The aspects of the present invention are advantageous in that the production cycle is controlled by the parameters that affect the production of the well 10. Specifically, the well 10 enters the on time mode only when a beneficial casing pressure and sales line pressure differential is reached. In this respect, the plunger 40 is accorded a higher probability that it will reach the lubricator and deliver the fluid and gases. Thereafter, the well 10 continues to produce sales flow until the production gas flow drops below a predetermined threshold rate. In this respect, the sales flow period is not cut short by a predetermined time period as taught in the prior art.

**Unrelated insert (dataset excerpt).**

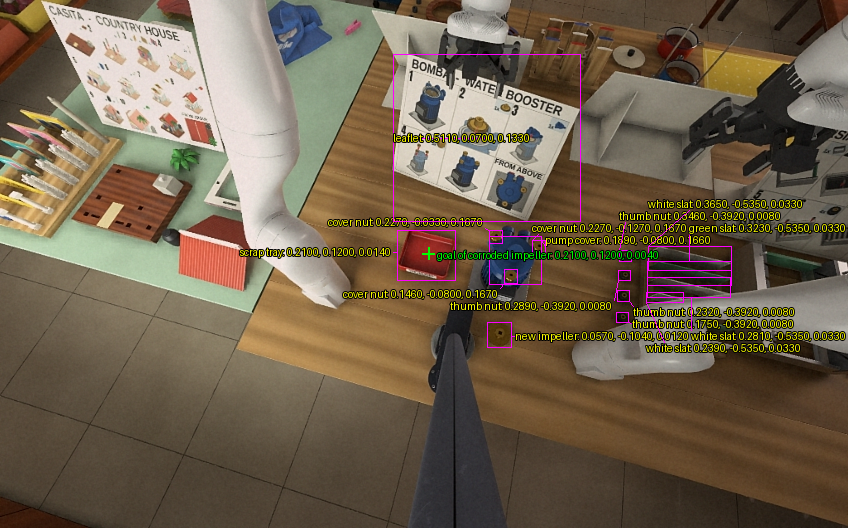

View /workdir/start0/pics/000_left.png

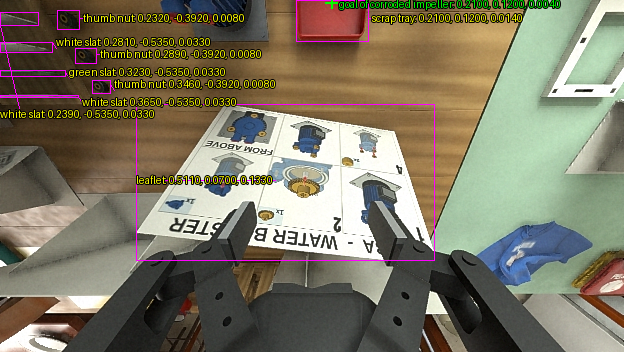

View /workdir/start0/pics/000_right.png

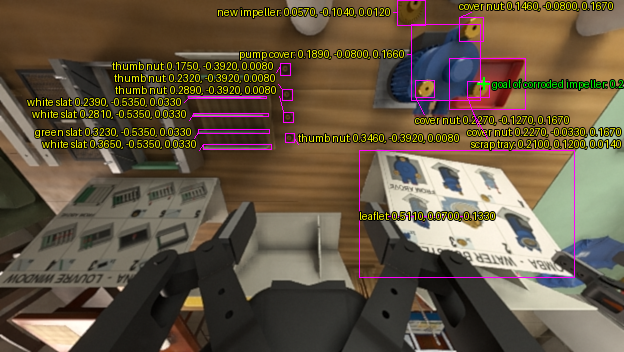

An exemplary method of the present invention may be summarized as shown in FIG. 2. Using the plunger lift system described above, the system is in the off time mode, shown as step 2-5. W en the ON pressure differential is reached, the controller initiates the ON time mode as shown in step 2-1. During the on time mode, the controller looks for a closed contact switch such as sensing the plunger at the surface. When the closed contact switch is detected, the controller initiates the differential time delay, shown as step 2-2, to allow for removal of fluid from the tubing. At the expiration of the differential time delay, the controller initiates the sales time for production gas flow, shown as step 2-3. Th sales time ends when the OFF pressure differential is met. At the beginning of the off-cycle, the controller initiates the plunger fall time to give the plunger sufficient time to all back down the wellbore as show in step 2-4. At the end of plunger fall time, the system enters the off time mode as shown in step 2-5. During off time mode, the controller makes adjustments to the operating parameters to optimize the well. If the ON pressure differential is adjusted, the cycle will start over when the new ON pressure differential is met.

Gas Lift System

The aspects of the present invention are also applicable to optimizing a gas lift system 108. As shown in FIG. 3, the gas lift well 110 includes a wellbore 112 which is lined with casing 114 and a string of production tubing 115 co-axially disposed therein. The production tubing 115 extends from the bottom to the surface of the well 110, where a shut-in valve 120 is located to close the tubing 115 and shut-in the well 110. A delivery line 135 is disposed at the other end of the shut-in valve 120 and includes a compressor 130 and a sales valve 137 to close the delivery line 135. A gas line 140 having a bypass valve 145 is disposed between the compressor 130 and the sales valve 137 to inject compressed gas into the wellbore 112.

A pressure differential transducer 150 and a plate 152 having an orifice 154 therein is disposed between the shut-in valve 120 and the compressor 130. Pressure sensors 156, 158 are placed in front of and behind the orifice 154 to measure the gas flow, or pressure differential, across the orifice 154. The pressure differential transducer 150 sends the measured pressure differential to a controller 160 for processing and executing in accordance with the aspects of the present invention.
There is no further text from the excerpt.